1.22 dienstverlening

het bedrijfsmatig verlenen van diensten, waarbij het publiek rechtstreeks (al dan niet via een balie) te woord wordt gestaan en geholpen, zoals reis- en uitzendbureaus, kapsalons, pedicures, wasserettes, makelaarskantoren, internetwinkels en bankfilialen.

1.23 evenementen

gebeurtenissen, gericht op een groot publiek, met betrekking tot kunst, sport, ontspanning en cultuur.

1.24 gebouw

elk bouwwerk, dat een voor mensen toegankelijke, overdekte, geheel of gedeeltelijk met wanden omsloten ruimte vormt.

1.25 hoofdgebouw

een gebouw, dat op een bouwperceel door zijn constructie, afmetingen of functie als het belangrijkste bouwwerk valt aan te merken.

1.26 huishouden

de bewoning door een persoon of meerdere personen in de vorm van een vast samenlevingsverband, niet zijnde kamerverhuur, logies voor arbeidsmigranten of een bijzondere woonvorm, van een woning.

1.27 kamerverhuur

het bedrijfsmatig (nacht)verblijf aanbieden, waarbij het kenmerk is dat de kamerhuurder ter plaatse het hoofdverblijf heeft.

1.28 kleinschalige bedrijfsmatige activiteiten

activiteiten die in een woning door een bewoner op bedrijfsmatige wijze worden uitgeoefend, voor zover sprake is van een inrichting type A, zoals bedoeld in het Besluit algemene regels voor inrichtingen milieubeheer (Activiteitenbesluit) waarbij de woning in overwegende mate zijn woonfunctie behoudt met een ruimtelijke uitstraling die daarbij past.

1.29 logies voor arbeidsmigranten

het bedrijfsmatig verblijf en/of nachtverblijf (altijd voor meerdere nachten) aanbieden, waarbij de betreffende persoon het hoofdverblijf elders heeft, waarbij geen sprake is van continuïteit in de samenstelling ervan en onderlinge verbondenheid, ongeacht of arbeidsmigranten hetzelfde werk verrichten, dezelfde nationaliteit delen en gezamenlijk de huishouding doen.

1.30 nutsvoorzieningen

voorzieningen ten behoeve van het openbare nut, zoals transformatorhuisjes, gasreduceerstations, schakelhuisjes, duikers, bemalingsinstallaties, gemaalgebouwtjes, telefooncellen, voorzieningen ten behoeve van (ondergrondse) afvalinzameling en apparatuur voor telecommunicatie.

1.31 overkapping

een bouwwerk, geen gebouw zijnde, voorzien van een dak.

1.32 patiowoning

een woning met een geheel of gedeeltelijk omsloten binnenplaats of binnentuin, gevormd door de gevels van belendende, dan wel op het eigen bouwperceel aanwezige bebouwing.

1.33 peil
  • a. voor gebouwen die onmiddellijk aan de weg grenzen: de kruin van die weg;
  • b. in andere gevallen en voor bouwwerken, geen gebouwen zijnde: de gemiddelde hoogte van het aansluitende afgewerkte maaiveld, op het tijdstip van inwerkingtreding van dit plan.
1.34 perceel

een aaneengesloten stuk grond dat een eenheid vormt in gebruik.

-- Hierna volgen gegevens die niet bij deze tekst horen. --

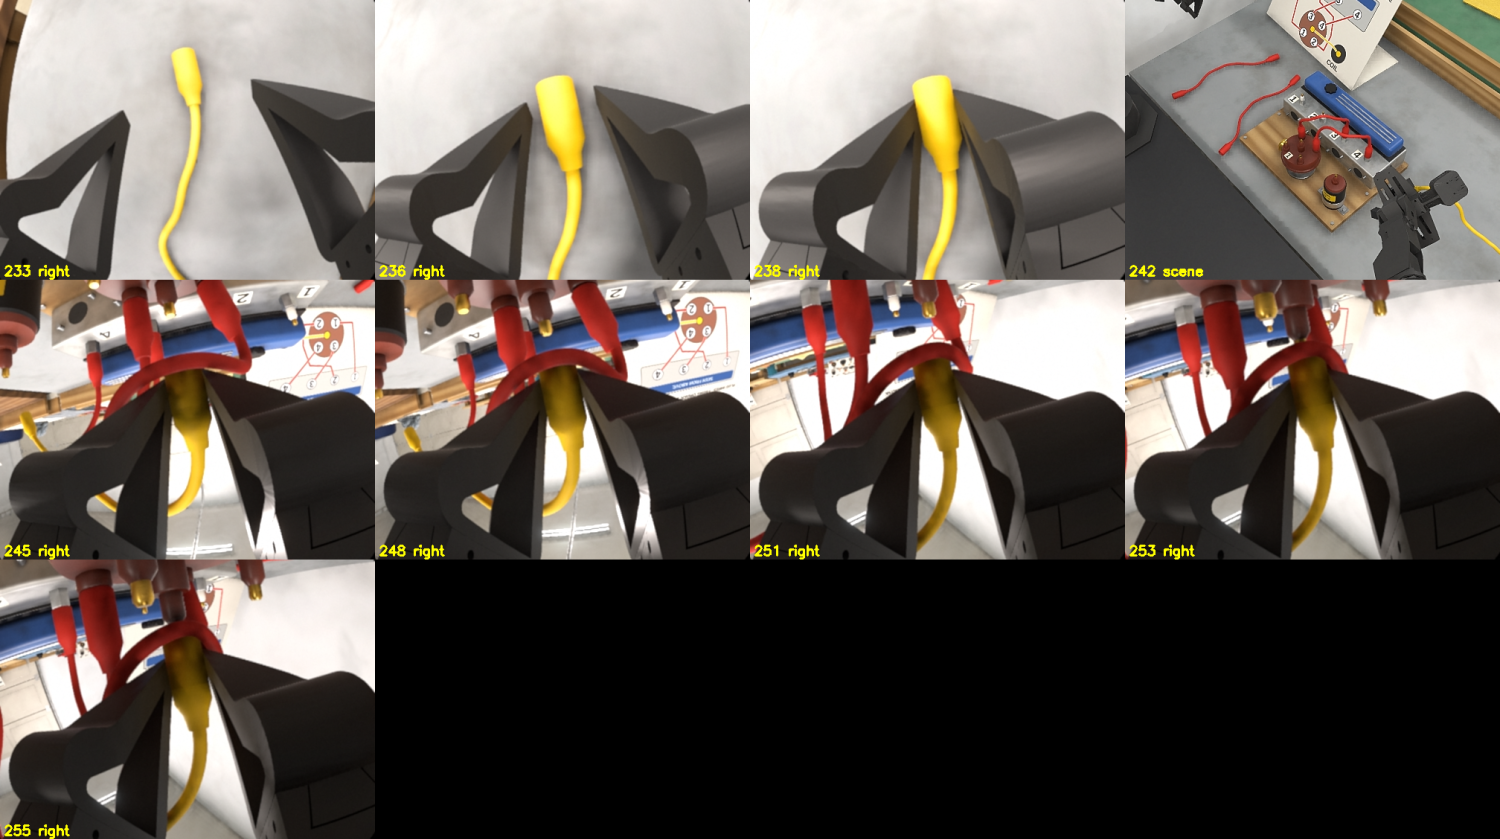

1.35 Staat van Activiteiten

de Staat van Activiteiten die deel uitmaakt van deze regels.

1.36 twee-aaneen gebouwde woning

woning waarbij twee hoofdgebouwen direct met elkaar zijn verbonden.

1.37 voorgevel

de gevel van het hoofdgebouw die door zijn aard, functie, constructie of uitstraling als belangrijkste gevel kan worden aangemerkt.

1.38 voorgevelrooilijn

de naar de weg gekeerde bouwgrens; indien meerdere bouwgrenzen naar de weg gekeerd zijn, wijst het bevoegd gezag een voorste bouwgrens aan.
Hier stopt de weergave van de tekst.